Hermanson v. MultiCare Health System, Inc., 196 Wn.2d 587 (2020)
Washington Supreme Court Clarifies the Scope of Corporate Attorney-Client Privilege of Independent Contractors
This case arose when Doug Hermanson struck a vehicle and crashed into a utility pole. Hermanson
was transported to Tacoma General Hospital (“TGH”), which is owned by MultiCare Health
(“MCH”). Hermanson was treated by several MCH employees, including two nurses and a social
worker. The physician who treated Hermanson, Dr. Patterson, was an independent contractor of
MCH pursuant to an agreement between MCH and Trauma Trust, his employer. Dr. Patterson had
his own office at TGH and was expected to abide by MCH’s policies and procedures.
During Hermanson’s treatment, a blood test showed a high blood alcohol level. As a result,
someone at TGH reported this information to the police, and the police charged Hermanson with
negligent driving and hit and run. Based on this disclosure, Hermanson sued MCH and multiple
unidentified parties. MCH retained counsel to jointly represent MCH, Dr. Patterson, and Trauma
Trust, reasoning that while Dr. Patterson and Trauma Trust were not identified parties,
Hermanson’s initial demand letter implicated both parties.
Hermanson objected to this joint representation and argued that MCH’s ex parte communications
with Dr. Patterson violated Hermanson’s physician-patient privilege. MCH subsequently filed a
motion for a protective order to have ex parte communications with Dr. Patterson. In the same
motion, MCH sought to protect its ex parte communications with the two nurses and the social
worker. In response, the trial court denied MCH’s motion as to Dr. Patterson and the social worker,
reasoning that Dr. Patterson was not a MCH employee and thus did not fall under the corporate
attorney-client privilege, and the social worker does not fall under any type of medical privilege.
However, the trial court held that the nurses qualified under the corporate attorney-client privilege
because they were MCH employees.
MCH then filed a motion for discretionary review with the Court of Appeals. The Court of Appeals
affirmed the trial court’s ruling as to Dr. Patterson and the two nurses but reversed the ruling as to
the social worker because the social worker was a MCH employee. Both parties filed petitions for
review, which were granted.
The Washington Supreme Court reversed both rulings and held that a nonparty physician who is an
independent contractor maintains a principal-agent relationship and is the “functional equivalent”

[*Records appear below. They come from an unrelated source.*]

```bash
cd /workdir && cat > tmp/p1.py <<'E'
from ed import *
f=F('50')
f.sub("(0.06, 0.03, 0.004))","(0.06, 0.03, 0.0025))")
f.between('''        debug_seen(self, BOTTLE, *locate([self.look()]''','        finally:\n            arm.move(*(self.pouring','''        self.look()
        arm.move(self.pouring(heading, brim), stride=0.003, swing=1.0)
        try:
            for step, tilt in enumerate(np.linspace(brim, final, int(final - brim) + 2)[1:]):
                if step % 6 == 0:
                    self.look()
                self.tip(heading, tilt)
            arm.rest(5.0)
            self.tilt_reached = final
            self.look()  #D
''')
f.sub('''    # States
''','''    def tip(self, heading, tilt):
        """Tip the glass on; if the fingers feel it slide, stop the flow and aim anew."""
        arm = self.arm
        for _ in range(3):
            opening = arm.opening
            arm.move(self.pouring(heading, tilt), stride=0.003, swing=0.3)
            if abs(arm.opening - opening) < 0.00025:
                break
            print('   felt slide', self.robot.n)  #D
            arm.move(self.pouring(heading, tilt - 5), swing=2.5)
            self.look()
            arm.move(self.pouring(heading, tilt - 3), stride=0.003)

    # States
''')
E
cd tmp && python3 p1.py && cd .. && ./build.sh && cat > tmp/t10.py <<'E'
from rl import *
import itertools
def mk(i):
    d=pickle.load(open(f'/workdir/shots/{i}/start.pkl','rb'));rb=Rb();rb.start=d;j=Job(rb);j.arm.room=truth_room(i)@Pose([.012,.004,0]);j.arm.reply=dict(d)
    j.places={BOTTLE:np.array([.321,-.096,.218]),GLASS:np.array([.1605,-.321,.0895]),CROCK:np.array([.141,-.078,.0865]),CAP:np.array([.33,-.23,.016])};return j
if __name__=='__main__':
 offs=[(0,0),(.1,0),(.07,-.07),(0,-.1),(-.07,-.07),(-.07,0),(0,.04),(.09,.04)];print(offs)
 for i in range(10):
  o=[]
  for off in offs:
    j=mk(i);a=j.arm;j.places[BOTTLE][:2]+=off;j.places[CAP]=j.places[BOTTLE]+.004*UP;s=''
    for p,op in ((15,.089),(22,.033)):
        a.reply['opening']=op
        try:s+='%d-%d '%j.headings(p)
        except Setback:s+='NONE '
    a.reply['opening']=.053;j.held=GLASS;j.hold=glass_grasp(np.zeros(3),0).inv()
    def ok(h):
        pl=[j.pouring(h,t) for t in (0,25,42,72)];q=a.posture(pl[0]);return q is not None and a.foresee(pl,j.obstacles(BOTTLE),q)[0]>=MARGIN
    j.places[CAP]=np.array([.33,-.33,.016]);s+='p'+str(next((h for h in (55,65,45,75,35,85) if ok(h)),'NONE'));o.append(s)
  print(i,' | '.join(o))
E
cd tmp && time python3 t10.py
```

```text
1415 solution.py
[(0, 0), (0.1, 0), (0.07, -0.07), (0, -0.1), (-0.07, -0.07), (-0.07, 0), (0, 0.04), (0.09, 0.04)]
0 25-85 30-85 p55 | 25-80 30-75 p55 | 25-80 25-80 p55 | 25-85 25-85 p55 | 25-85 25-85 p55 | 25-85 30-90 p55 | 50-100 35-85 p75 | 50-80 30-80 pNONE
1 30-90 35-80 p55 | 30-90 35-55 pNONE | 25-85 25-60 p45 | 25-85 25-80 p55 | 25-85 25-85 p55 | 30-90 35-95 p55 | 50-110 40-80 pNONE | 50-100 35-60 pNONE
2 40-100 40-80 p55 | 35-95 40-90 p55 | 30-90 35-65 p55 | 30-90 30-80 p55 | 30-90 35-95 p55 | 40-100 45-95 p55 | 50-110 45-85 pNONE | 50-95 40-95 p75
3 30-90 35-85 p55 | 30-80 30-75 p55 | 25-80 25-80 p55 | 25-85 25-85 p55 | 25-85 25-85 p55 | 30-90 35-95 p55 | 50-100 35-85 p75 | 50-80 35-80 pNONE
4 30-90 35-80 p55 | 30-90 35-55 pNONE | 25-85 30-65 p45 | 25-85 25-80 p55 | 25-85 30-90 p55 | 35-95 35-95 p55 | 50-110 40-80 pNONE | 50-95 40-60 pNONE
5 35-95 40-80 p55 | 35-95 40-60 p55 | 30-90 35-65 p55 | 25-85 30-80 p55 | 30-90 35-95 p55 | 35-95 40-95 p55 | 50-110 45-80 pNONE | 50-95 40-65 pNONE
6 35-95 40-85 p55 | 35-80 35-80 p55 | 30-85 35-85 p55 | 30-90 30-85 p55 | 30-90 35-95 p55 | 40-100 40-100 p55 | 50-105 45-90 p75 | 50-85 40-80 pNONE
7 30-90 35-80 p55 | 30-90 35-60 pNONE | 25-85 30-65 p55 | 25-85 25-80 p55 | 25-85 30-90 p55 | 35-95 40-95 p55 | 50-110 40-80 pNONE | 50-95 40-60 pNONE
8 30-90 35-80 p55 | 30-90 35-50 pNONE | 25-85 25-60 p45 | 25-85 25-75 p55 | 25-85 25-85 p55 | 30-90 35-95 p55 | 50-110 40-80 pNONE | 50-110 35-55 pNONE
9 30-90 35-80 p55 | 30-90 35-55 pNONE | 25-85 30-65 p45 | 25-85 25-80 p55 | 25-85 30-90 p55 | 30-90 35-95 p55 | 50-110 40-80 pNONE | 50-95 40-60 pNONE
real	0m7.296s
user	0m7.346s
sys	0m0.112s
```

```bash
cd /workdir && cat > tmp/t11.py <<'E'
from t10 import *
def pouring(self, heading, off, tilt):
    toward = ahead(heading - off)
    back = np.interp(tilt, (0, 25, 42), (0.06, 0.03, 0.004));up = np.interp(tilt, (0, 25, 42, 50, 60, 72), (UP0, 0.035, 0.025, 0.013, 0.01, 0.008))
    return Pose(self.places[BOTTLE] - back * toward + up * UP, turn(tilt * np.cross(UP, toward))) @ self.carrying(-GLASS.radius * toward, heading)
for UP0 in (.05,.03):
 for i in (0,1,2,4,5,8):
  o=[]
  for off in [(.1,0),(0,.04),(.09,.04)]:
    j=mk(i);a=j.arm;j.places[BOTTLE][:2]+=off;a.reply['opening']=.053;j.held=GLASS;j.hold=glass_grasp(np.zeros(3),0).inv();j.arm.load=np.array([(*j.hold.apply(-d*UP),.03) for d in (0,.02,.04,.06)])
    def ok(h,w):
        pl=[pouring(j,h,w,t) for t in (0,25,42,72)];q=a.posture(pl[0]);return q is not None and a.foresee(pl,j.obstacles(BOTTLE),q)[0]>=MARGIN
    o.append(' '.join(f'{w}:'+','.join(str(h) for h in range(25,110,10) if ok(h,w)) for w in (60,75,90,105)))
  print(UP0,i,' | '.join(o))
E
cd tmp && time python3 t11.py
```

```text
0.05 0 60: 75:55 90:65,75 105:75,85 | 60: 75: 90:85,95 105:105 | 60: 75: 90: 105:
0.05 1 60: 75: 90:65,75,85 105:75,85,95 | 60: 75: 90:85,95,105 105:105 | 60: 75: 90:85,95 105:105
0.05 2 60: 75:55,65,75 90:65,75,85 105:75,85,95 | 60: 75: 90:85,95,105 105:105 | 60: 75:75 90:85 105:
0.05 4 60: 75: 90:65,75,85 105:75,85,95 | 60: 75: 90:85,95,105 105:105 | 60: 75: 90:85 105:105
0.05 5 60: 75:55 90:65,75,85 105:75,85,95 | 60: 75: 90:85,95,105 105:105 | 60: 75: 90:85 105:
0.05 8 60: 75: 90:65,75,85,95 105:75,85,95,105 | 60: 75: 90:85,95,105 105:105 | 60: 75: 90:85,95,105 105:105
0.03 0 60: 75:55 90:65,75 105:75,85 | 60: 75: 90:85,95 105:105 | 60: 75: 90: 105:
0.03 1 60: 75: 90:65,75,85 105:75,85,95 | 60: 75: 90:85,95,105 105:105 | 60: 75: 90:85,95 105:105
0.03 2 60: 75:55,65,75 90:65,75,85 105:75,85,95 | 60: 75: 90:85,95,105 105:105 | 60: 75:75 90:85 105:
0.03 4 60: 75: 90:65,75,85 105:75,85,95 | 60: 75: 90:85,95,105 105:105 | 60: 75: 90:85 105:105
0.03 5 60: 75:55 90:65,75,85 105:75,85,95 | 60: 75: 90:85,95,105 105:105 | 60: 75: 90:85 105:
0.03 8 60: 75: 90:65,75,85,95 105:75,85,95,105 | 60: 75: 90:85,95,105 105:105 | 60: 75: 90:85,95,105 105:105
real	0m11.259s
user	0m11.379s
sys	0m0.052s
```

of an employee such that Youngs applies (i.e., hospital may have ex parte communications with
plaintiff’s nonparty treating physician, a hospital’s employee, if communications limited to facts
regarding negligent event). Furthermore, the Court explained that because nurse-patient and social
worker-client privilege have identical purpose to physician-patient privilege, a hospital may have
ex parte communications with non-physician employees, under Youngs limitations.
Discussion: Over thirty years ago, the Washington State Supreme Court held that to protect the
patient-physician relationship, defense counsel cannot have ex parte communications with a
personal injury plaintiff’s non-party treating physician. This case, Loudon v. Myhre, limited defense
counsel’s communications with non-party treating physicians to depositions or with the consent of
plaintiff’s counsel. Approximately twenty-five years later, in Youngs v. PeaceHealth, the Court
ruled that Loudon does not apply to non-party treating physicians employed by a defendant hospital
who have direct knowledge of the events leading to a claim. The holding in Hermanson ensures
Loudon rule is not fully eroded by recognizing a patent’s physician-patient privilege must be well
protected while acknowledging corporations must effectively ascertain facts of incidents involving
employees, and now, independent contractors who are the “functional equivalent” of an employee.
Briefing by Christopher A. Luhrs, an Associate Attorney at HWS Law Group LLP.